Un frisson glacé escalada ma colonne vertébrale à cette pensée, faisant battre mon cœur plus fort dans ma poitrine.

— Tu comptes l’ouvrir un jour cette porte ?

La voix de Rafe, soudainement derrière moi, me fit sursauter. J'avais totalement perdu le fil du temps, absorbée dans mes réflexions. Me sentant un peu idiote, je sortis rapidement les clés de ma poche, leur tintement résonnant dans le silence devenu pesant. J'ouvris la porte et l'invitai à entrer, avant de déposer la boîte sur la table en verre.

Sans prêter attention à Rafe, je me dirigeai vers ma chambre, mais une odeur nauséabonde de soufre me frappa de plein fouet dès que j'ouvris la porte. Mon cœur fit un bond dans ma poitrine. Quelqu'un était entré dans ma chambre, cela ne faisait aucun doute. Mes vêtements étaient éparpillés sur le sol, mon lit était défait.
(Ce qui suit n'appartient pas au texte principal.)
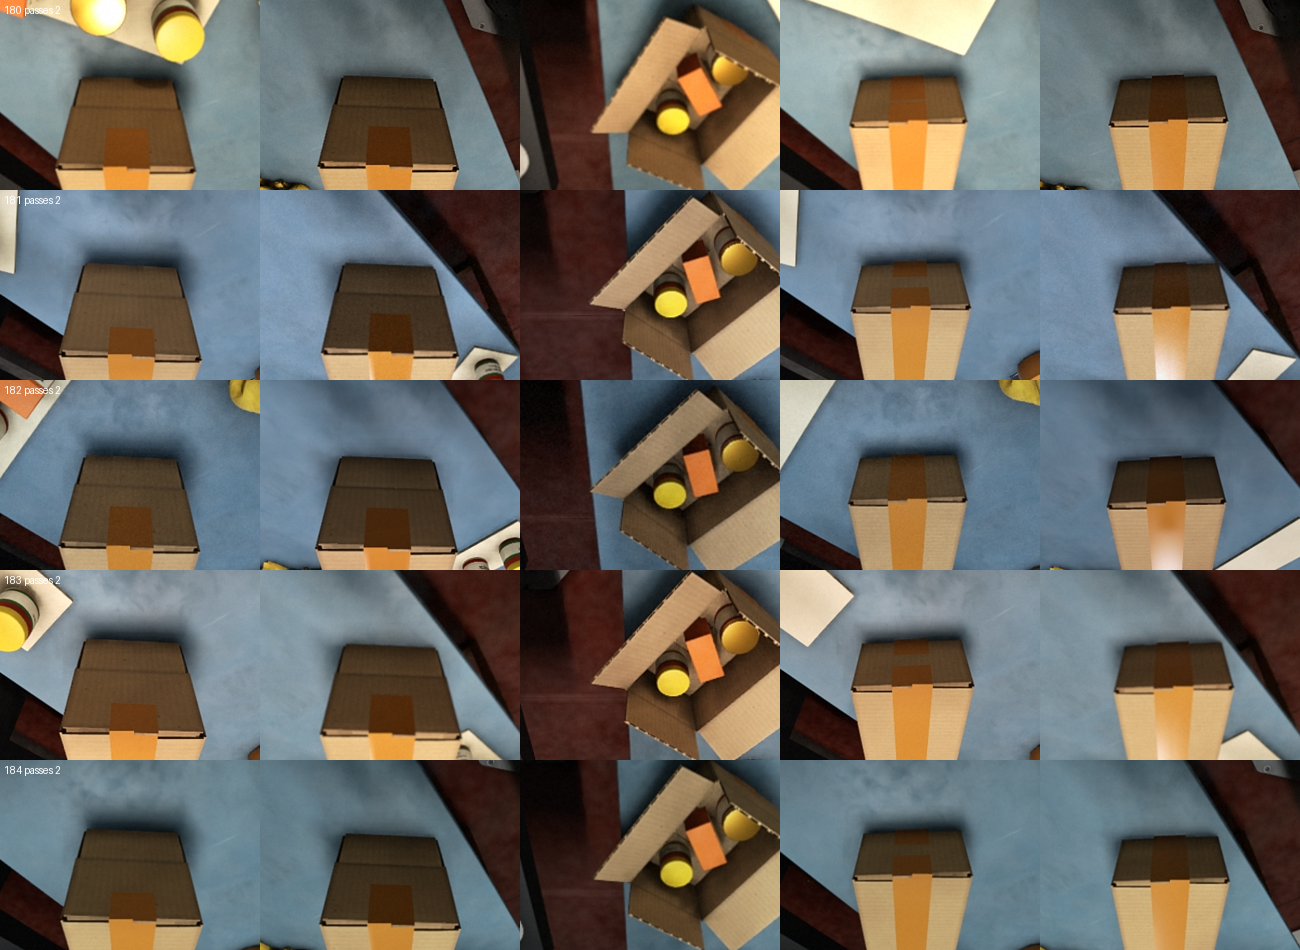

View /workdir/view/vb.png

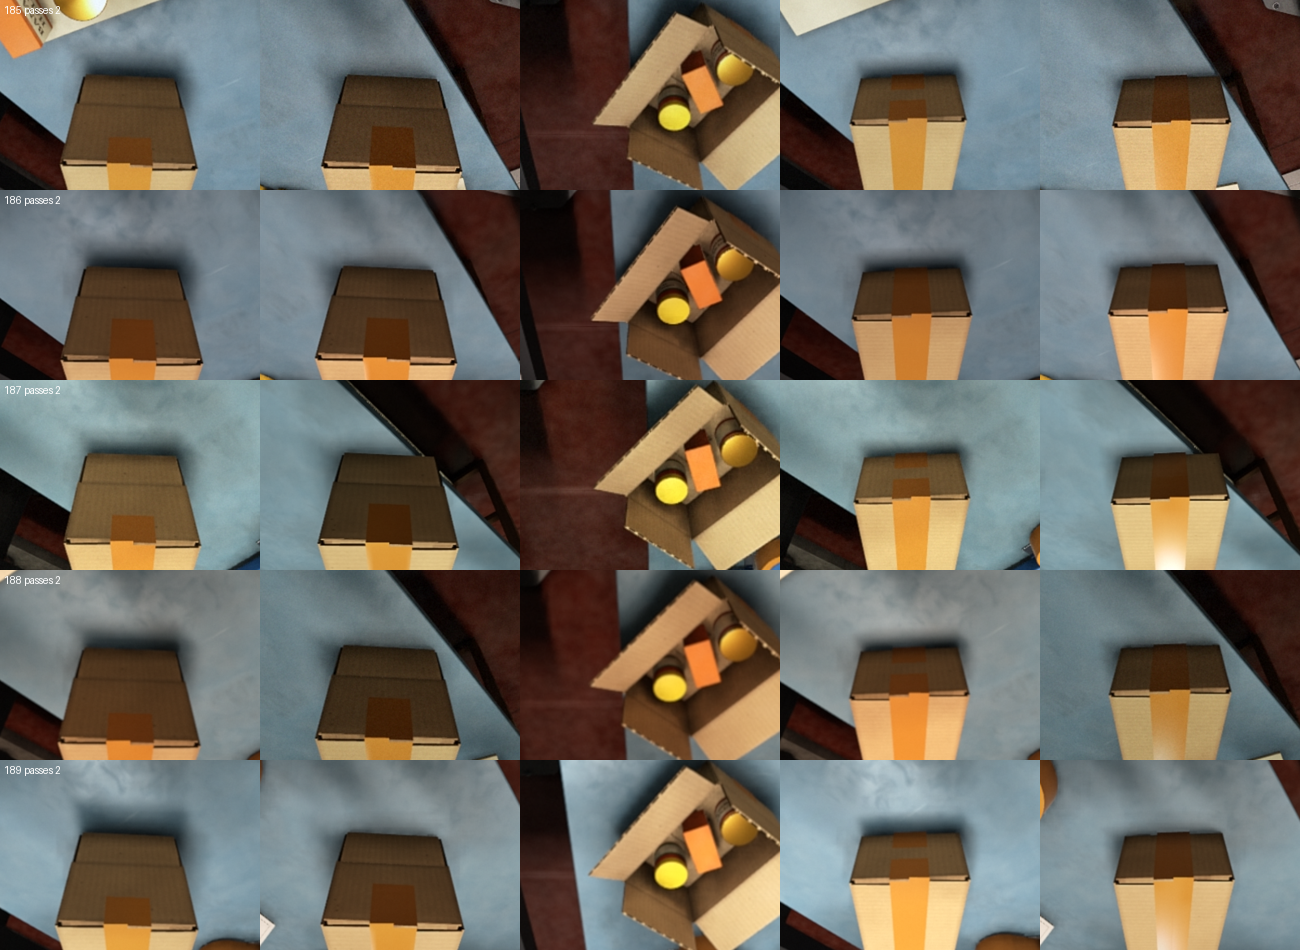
Un bruit sourd retentit soudainement de la salle de bain, faisant écho dans la pièce. Je priais silencieusement pour que ce ne soit que les canalisations, mais l'instinct de survie prit le dessus. Je fis la seule chose qui me sembla raisonnable sur le moment.

— RAFE ! Criais-je, la voix anormalement aiguë.

-Je m’améliore, c’est indéniable.-

J'entendis ses pas se précipiter immédiatement. Un grognement sauvage résonna derrière la porte. Sans réfléchir, j'avais saisi la première chose à portée de main : un cintre. Je doutais de son efficacité, mais c'était mieux que rien. Rafe fit irruption dans ma chambre, les yeux grands ouverts, scrutant la pièce du regard. Il comprit la situation. Le grognement se fit de nouveau entendre. Mes jambes tremblaient, le sol semblait se dérober sous mes pieds. J'étais pétrifiée. Un gémissement involontaire s'échappa de ma gorge alors que Rafe saisissait la poignée de la porte, attendant mon signal pour l'ouvrir. Je hochai rapidement la tête. La porte grinça en s'ouvrant, plongeant la salle de bain dans l'obscurité. Rafe s'empressa d'allumer la lumière, laissant échapper un soupir de soulagement. Ses épaules se détendirent, un sourire se dessina sur ses lèvres.

— Il n'y a rien, ce devaient être simplement les canalisations, me dit-il d'une voix douce, tentant de me rassurer.

Je soupirai à mon tour, mais je n'étais pas convaincue. Les bruits que j'avais entendus étaient bien trop étranges pour être attribués aux canalisations.

— Quelqu'un est tout de même entré chez moi. Mes affaires étaient rangées, répondis-je d'un ton préoccupé.

— Oui. Y a-t-il quelque chose qui te manque, petit oiseau ? demanda-t-il doucement, son regard empreint de sollicitude.

Non, il ne semblait pas qu'un quelconque objet ait été pris. Je secouai la tête, cherchant à dissiper l'angoisse qui m'envahissait. Pourtant, cette assurance apparente ne parvenait pas à calmer les battements précipités de mon cœur. La simple pensée que quelqu'un ait pu pénétrer chez moi suffisait à me plonger dans un état de malaise croissant. Une vague de nausée s'ajouta aux tremblements de mon corps, me forçant à courir vers les toilettes. Là, je vidai avec force le contenu de mon estomac, dans un mélange de douleur et de dégoût. Rafe se précipita pour tenir mes cheveux, son expression empreinte de sollicitude, alors qu'il supportait en silence le bruit nauséabond de mes vomissements.

La pièce s'était enveloppée à nouveau dans un silence pesant tandis que je me rinçais la bouche avec ardeur, essayant de chasser cette sensation de honte qui m'envahissait. Je me sentais vulnérable, exposée dans cette intimité troublée. Puis, me redressant avec résolution, je me dirigeai vers ma valise, négligemment jetée sur le sol de ma chambre. Je délogeai le double-fond avec précipitation, sous le regard scrutateur de Rafe qui semblait peser sur moi comme un poids insupportable. Une fois mes crochets récupérés, je m'élançai promptement vers le salon, la boîte toujours en ma possession, avec Rafe sur mes talons, tel un ombre persistante.

— Je vais avoir besoin de quelques instants, murmurai-je doucement à Rafe. Tu peux t’asseoir dans l'un des fauteuils si tu préfères.

Je ne voulais pas paraître ingrate après son assistance précédente.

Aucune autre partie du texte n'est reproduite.